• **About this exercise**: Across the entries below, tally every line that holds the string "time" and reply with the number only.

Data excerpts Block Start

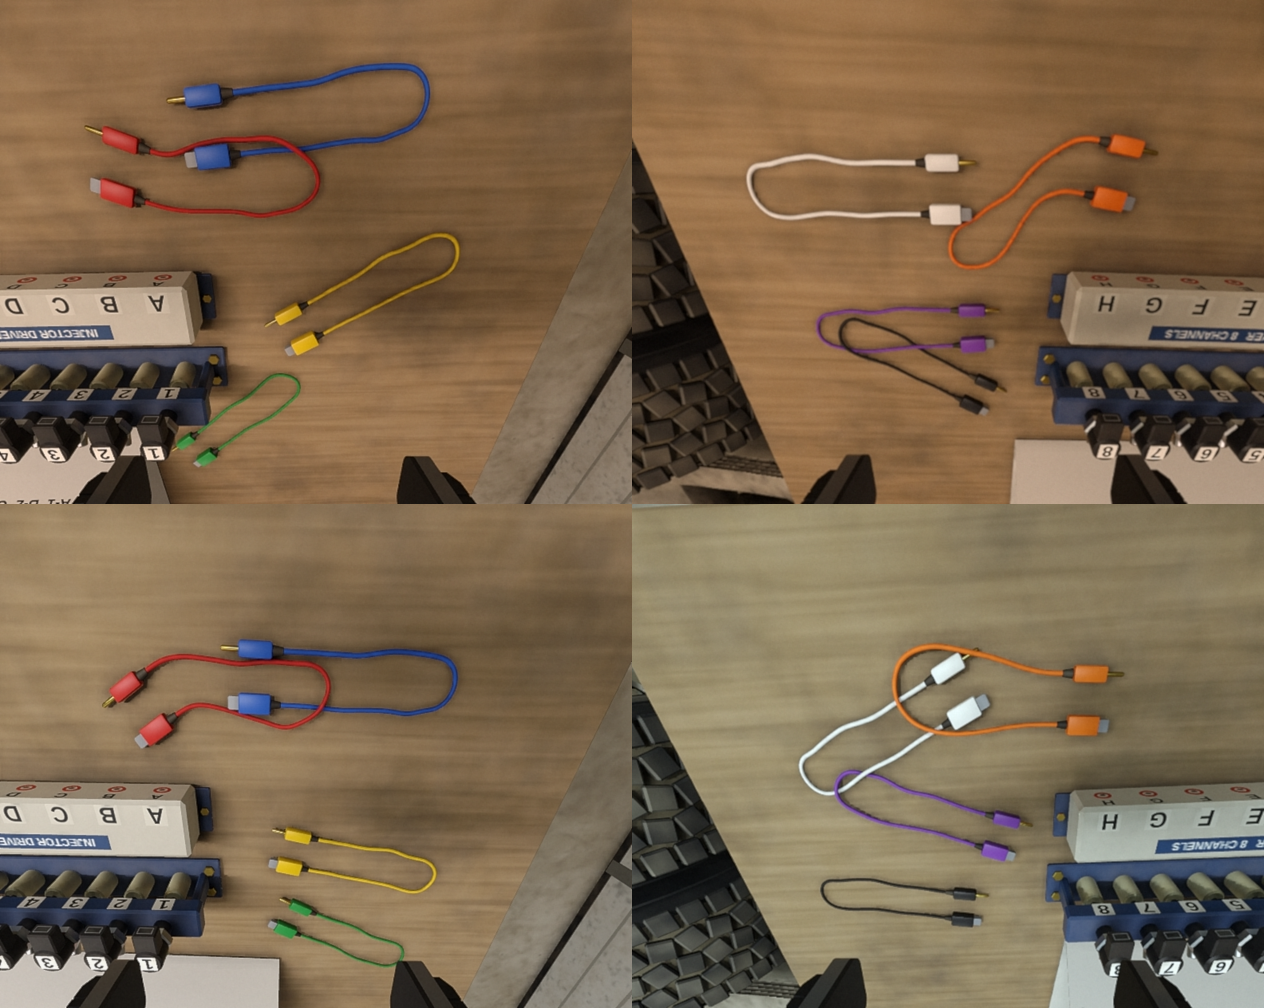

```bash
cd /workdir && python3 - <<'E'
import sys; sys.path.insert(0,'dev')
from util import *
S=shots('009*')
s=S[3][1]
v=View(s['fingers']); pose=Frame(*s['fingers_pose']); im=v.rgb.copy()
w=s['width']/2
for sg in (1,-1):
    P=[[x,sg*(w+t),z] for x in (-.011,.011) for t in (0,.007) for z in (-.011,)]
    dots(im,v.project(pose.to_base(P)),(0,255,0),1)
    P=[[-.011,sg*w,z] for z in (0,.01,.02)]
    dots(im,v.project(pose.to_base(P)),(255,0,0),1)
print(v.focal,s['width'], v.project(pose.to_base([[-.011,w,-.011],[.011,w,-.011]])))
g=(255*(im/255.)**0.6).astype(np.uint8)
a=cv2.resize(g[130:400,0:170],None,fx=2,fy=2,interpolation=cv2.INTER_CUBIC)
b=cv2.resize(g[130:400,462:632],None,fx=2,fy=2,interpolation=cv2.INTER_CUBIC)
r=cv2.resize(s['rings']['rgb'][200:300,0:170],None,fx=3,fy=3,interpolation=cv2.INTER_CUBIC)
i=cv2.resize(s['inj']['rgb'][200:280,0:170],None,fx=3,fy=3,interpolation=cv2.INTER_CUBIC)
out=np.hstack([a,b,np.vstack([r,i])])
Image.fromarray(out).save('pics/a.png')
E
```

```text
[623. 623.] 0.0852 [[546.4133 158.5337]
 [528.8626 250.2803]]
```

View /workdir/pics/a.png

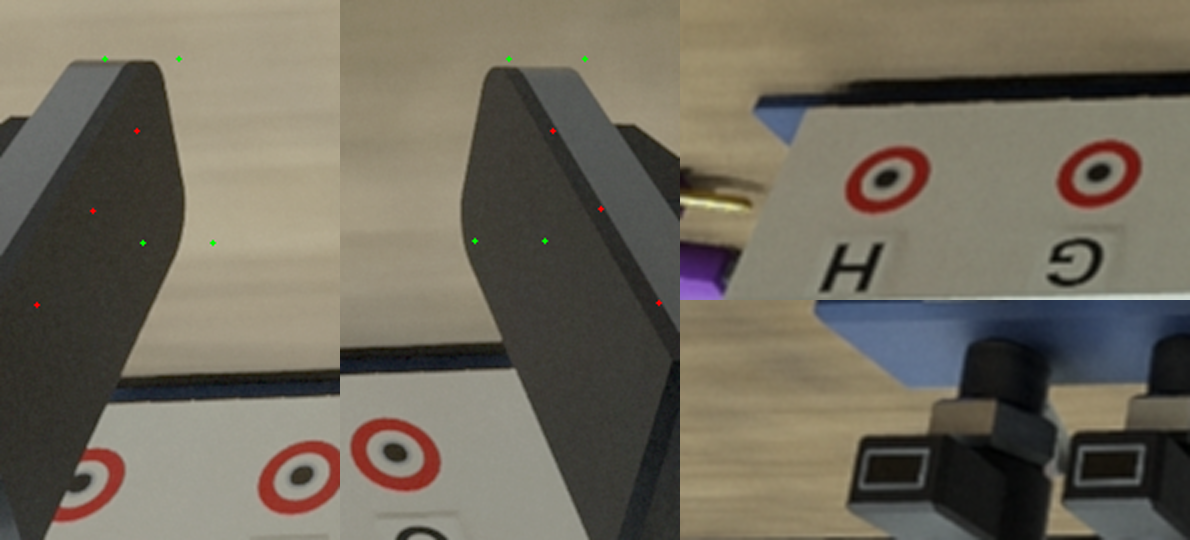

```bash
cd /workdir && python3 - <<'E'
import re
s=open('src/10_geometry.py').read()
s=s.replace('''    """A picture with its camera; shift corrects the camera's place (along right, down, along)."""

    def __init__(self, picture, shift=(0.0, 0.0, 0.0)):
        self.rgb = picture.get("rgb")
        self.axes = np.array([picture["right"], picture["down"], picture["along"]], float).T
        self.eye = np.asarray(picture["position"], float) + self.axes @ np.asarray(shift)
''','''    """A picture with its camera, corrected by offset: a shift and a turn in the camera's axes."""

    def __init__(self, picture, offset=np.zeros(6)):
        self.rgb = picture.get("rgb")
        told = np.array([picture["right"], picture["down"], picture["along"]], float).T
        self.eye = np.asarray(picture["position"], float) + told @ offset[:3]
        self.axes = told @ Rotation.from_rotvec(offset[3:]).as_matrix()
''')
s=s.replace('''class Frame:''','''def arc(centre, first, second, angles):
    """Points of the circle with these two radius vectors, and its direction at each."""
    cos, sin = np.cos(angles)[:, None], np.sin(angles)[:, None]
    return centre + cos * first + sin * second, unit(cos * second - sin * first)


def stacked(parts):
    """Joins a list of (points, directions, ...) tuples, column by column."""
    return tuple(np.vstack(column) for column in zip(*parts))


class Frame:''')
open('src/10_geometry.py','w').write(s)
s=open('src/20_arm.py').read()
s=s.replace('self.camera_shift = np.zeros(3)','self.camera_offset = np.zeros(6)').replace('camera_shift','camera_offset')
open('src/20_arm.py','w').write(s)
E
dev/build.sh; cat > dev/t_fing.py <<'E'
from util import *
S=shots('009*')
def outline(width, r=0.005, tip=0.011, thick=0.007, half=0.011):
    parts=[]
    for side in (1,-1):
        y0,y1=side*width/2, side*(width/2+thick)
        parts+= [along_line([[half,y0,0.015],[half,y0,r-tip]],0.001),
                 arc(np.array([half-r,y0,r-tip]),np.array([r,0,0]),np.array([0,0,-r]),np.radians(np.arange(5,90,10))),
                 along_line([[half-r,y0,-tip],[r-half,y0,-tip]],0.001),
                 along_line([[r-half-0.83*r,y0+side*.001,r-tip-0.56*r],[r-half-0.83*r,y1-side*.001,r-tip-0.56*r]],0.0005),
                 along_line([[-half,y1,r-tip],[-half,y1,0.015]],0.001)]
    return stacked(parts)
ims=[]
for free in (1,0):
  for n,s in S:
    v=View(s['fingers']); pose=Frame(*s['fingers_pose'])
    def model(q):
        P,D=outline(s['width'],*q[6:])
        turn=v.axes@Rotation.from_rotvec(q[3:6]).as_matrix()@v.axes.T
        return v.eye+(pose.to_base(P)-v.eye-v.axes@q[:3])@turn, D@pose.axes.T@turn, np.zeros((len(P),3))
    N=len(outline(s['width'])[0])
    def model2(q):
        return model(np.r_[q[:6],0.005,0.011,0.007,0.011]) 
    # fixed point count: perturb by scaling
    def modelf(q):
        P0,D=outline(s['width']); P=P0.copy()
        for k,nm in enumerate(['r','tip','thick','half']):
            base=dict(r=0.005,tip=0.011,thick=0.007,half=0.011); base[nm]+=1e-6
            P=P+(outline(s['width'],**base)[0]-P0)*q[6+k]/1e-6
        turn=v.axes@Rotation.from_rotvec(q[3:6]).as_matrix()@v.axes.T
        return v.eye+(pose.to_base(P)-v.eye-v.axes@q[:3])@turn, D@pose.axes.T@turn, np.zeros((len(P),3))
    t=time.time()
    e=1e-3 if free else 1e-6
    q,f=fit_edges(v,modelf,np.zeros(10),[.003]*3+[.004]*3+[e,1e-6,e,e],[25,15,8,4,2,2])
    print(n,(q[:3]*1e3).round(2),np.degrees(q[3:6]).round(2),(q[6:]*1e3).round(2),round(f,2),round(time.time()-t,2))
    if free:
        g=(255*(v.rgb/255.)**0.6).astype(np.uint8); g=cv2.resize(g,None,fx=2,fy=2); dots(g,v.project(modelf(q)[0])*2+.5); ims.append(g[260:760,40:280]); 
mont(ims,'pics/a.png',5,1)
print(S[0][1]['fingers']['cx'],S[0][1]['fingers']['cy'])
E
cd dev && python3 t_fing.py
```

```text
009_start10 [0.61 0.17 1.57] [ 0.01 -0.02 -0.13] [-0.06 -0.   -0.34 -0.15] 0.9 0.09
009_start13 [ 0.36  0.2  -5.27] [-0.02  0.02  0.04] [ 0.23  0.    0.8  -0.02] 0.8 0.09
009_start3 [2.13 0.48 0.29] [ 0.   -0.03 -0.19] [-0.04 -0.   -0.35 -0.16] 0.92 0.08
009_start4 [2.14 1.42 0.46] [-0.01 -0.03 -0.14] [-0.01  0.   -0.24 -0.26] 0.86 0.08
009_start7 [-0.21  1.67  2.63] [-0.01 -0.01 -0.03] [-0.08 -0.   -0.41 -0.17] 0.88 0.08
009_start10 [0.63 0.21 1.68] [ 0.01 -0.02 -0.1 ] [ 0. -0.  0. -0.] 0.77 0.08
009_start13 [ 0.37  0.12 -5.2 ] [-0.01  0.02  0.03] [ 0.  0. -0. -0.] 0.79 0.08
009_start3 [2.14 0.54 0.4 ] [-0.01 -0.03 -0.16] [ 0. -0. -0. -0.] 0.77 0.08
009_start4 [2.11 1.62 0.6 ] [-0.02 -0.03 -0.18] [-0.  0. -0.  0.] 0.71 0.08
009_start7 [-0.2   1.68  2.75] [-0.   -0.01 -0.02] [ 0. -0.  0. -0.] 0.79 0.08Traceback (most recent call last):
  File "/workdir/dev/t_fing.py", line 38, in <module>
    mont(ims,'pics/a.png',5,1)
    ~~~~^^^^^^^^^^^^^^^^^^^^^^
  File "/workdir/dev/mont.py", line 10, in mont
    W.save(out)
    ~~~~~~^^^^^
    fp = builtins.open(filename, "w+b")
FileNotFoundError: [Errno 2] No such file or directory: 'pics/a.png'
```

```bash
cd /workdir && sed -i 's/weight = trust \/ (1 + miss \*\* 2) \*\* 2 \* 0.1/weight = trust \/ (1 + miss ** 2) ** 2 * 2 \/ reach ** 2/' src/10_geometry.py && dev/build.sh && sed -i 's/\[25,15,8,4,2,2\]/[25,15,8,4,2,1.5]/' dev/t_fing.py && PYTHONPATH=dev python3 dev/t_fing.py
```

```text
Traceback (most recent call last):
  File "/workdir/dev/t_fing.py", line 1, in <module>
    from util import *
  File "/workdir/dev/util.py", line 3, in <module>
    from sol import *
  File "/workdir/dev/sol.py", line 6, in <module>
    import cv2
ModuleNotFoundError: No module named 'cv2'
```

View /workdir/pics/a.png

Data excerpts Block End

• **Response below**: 2